The First Polynesians Crossed the Pacific Without an All-You-Can Eat Buffet
I crossed it on a cruise ship. But we made the exact same journey!
For the audio version of this article, read by the author, go here.
Brent and I recently took a 29-day cruise from Vancouver, Canada, to Sydney, Australia, and it reminded me how I’ve always been fascinated by remote places, especially distant islands far out in the middle of vast oceans.
In elementary school, I loved reading about the journeys of Hernán Cortés, Francisco Pizarro, and especially Ferdinand Magellan — the first person known to cross the Pacific Ocean.
Then there was Captain James Cook who — almost 250 years after Magellan — made three crossings of the Pacific.
How had Magellan, Cook, and the others managed to make such astonishing journeys in such small boats with technology that was primitive by today’s standards?
The terrible dangers they imagined — kraken, giant whirlpools, and the like — weren’t that much worse than the challenges they actually faced: hurricanes, rocky shoals, disease and injury, and running low on food and water.
Of course, humans had already explored the Pacific long before Europeans sailed into view and started naming and claiming things — and the Polynesians had done it in even smaller boats with technology that was even more primitive.
I was thinking about all of this as we set off on that cruise from Vancouver to Sydney: we’d be making much of the same journey as all those intrepid European explorers and the even-more-intrepid Polynesians.
On the boat, I read several books about the Pacific Ocean, and here are some facts I learned:
It covers more than thirty percent of the Earth’s entire surface and contains fifty percent of all the world’s saltwater.
It contains almost twice as much water as the planet’s next biggest ocean, the Atlantic.
You could fit all of the continents — plus another North America! — into the Pacific Ocean basin.
Its average depth is 4,000 meters, or 13,000 feet, and the deepest place on Earth is the Pacific’s Challenger Deep, which plunges downward more than 11,000 meters, or 36,000 feet. That’s eleven kilometers — or almost seven miles!
The distance between islands can be incredible. Our journey from Hawaiʻi to Tahiti was 2400 nautical miles. For us on that cruise ship, that meant a full five days at sea.

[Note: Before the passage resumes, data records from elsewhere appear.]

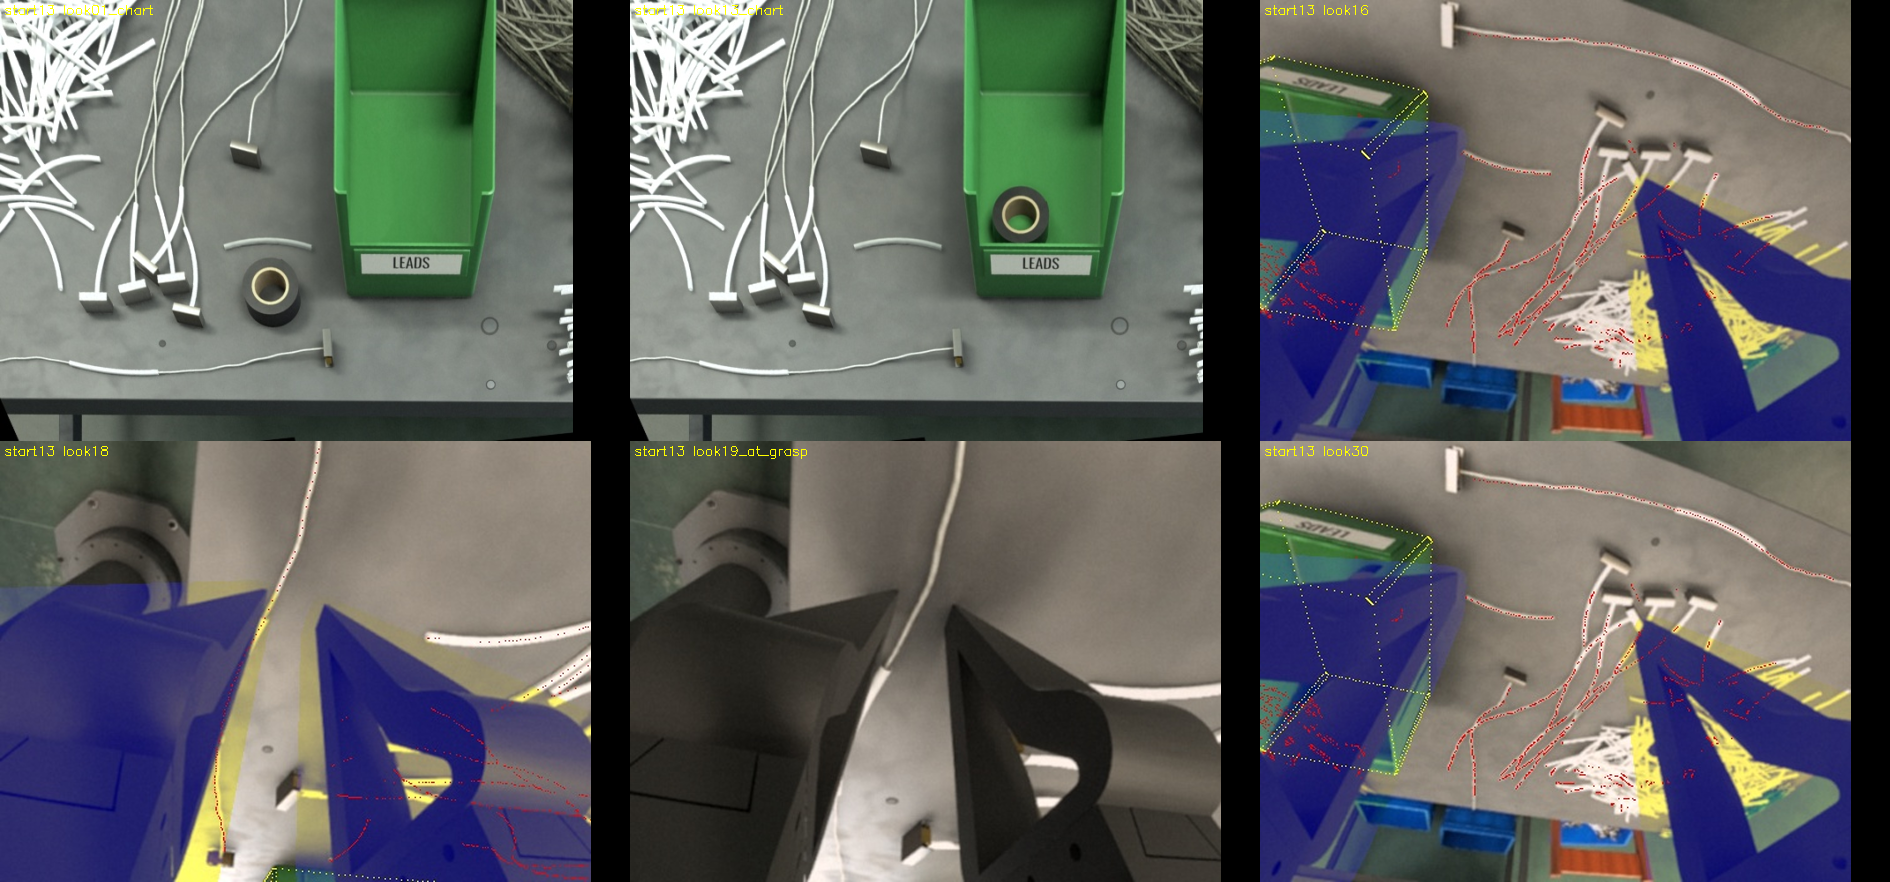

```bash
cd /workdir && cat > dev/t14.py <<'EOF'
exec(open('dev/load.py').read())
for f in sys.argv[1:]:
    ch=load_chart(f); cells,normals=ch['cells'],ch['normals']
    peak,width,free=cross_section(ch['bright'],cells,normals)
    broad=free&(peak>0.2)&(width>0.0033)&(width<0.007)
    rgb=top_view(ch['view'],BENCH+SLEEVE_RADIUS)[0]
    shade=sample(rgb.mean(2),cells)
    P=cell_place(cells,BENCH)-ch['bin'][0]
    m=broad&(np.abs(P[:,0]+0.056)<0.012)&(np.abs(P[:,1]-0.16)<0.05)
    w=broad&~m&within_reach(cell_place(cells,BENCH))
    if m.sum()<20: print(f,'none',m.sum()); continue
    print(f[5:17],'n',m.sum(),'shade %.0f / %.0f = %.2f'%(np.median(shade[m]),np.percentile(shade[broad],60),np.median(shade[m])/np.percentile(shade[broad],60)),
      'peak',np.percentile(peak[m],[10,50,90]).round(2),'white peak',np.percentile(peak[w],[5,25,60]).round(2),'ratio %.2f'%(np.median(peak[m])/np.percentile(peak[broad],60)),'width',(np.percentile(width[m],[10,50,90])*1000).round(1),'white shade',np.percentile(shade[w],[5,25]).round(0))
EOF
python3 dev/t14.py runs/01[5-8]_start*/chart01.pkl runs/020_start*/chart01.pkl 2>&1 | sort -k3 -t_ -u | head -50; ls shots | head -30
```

Day after day, I stood on the deck as we steadily plowed southward without a speck of land in sight. I never even saw another ship.
How the heck did the Polynesians even do this? I wondered.
I had my books, but I also had our various ports-of-call, and I was determined to learn the answer before we arrived in Australia.
I knew Honolulu’s Bishop Museum had an enormous collection of Polynesian artifacts and historical displays, so this is where I started my investigation.